В начале 70-х годов это было самое неспокойное место во всём необъятном Советском Союзе. Ещё совсем недавно произошёл советско-китайский вооружённый конфликт на острове Даманском, и мелкие стычки возникали повсеместно. Часть, где мне довелось служить, находилась в постоянной боевой готовности, муштровали нас по полной программе, и нельзя сказать, что это было лишено всякого смысла. Угроза большого конфликта с недавними «братьями навек» китайцами висела над нами постоянно. Наш противник был совсем не условный, а вполне реальный, и при хорошей погоде мы отчётливо видели не только их лица, но и кулаки, сжимаемые в нашу сторону.

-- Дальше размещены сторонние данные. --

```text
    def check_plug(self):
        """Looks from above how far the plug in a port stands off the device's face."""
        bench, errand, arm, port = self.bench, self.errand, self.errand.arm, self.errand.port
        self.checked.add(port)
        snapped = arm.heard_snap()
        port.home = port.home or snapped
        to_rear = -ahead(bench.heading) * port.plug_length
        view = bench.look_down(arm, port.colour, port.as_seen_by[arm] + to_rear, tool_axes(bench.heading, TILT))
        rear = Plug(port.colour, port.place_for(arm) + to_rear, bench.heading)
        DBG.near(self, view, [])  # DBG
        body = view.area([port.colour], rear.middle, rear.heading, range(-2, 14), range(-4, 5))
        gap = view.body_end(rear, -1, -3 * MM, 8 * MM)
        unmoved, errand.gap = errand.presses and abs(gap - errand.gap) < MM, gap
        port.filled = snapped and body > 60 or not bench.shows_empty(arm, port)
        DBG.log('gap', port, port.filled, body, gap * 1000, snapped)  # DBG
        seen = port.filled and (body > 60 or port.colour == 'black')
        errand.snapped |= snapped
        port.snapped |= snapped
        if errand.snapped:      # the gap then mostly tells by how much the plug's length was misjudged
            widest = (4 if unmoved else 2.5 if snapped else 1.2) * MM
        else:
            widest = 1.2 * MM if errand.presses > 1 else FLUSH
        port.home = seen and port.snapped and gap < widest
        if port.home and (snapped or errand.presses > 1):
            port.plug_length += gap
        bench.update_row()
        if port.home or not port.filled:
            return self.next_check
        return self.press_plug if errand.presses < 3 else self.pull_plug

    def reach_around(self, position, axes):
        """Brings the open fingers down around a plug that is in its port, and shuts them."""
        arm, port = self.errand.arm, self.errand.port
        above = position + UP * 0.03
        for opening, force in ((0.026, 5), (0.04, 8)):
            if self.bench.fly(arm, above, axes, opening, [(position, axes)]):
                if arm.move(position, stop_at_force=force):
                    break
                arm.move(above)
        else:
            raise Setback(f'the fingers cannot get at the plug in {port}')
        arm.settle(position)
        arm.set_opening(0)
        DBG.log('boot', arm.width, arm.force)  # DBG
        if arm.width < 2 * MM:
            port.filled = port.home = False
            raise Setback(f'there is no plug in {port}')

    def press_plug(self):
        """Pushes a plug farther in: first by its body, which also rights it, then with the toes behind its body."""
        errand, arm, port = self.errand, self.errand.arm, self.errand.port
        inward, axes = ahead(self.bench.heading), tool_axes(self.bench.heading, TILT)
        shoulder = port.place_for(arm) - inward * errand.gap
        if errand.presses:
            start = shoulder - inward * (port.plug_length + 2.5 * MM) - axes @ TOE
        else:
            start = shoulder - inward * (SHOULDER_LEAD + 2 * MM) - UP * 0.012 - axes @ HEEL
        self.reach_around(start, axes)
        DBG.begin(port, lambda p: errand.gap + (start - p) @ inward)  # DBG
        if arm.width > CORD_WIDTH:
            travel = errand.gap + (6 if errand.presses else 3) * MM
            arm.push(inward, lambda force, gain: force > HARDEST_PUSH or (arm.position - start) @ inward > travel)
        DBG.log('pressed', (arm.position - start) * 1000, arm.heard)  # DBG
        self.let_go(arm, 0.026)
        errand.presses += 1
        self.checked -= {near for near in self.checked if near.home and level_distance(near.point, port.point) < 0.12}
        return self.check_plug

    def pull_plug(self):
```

В армии я понял, что издевательства надо мной в школе и на заводе были ещё цветочками. Вот где машина подавления работала на полную мощь, без выходных и праздников, рождая всё новые способы унижения, лишая человека остатков чувства собственного достоинства, заставляя совсем ещё молодых людей терять человеческий облик. Одновременно не простаивал и идеологический пресс — в лице цепочки замполитов, комсоргов и прочих идеологических армейских работников, пытавшихся непрерывным пропагандистским усердием оправдать свой, по советским масштабам, вполне белый хлеб с приличным куском масла. Нам, и так измученным постоянной военной подготовкой, в свободное от неё время активно промывали мозги, дабы усилить любовь к родной армии и ненависть к предполагаемому противнику. Целесообразность и эффективность этих занятий стремились к нулю. Армия делала всё, чтобы любить её было не за что, но перебежать в Китай к вероятному противнику, либо в Монголию к потенциальному стороннику желающих не находилось. Китай тогда был не нынешний, и путали нас им не зря. А про монгольскую нищету слагали легенды.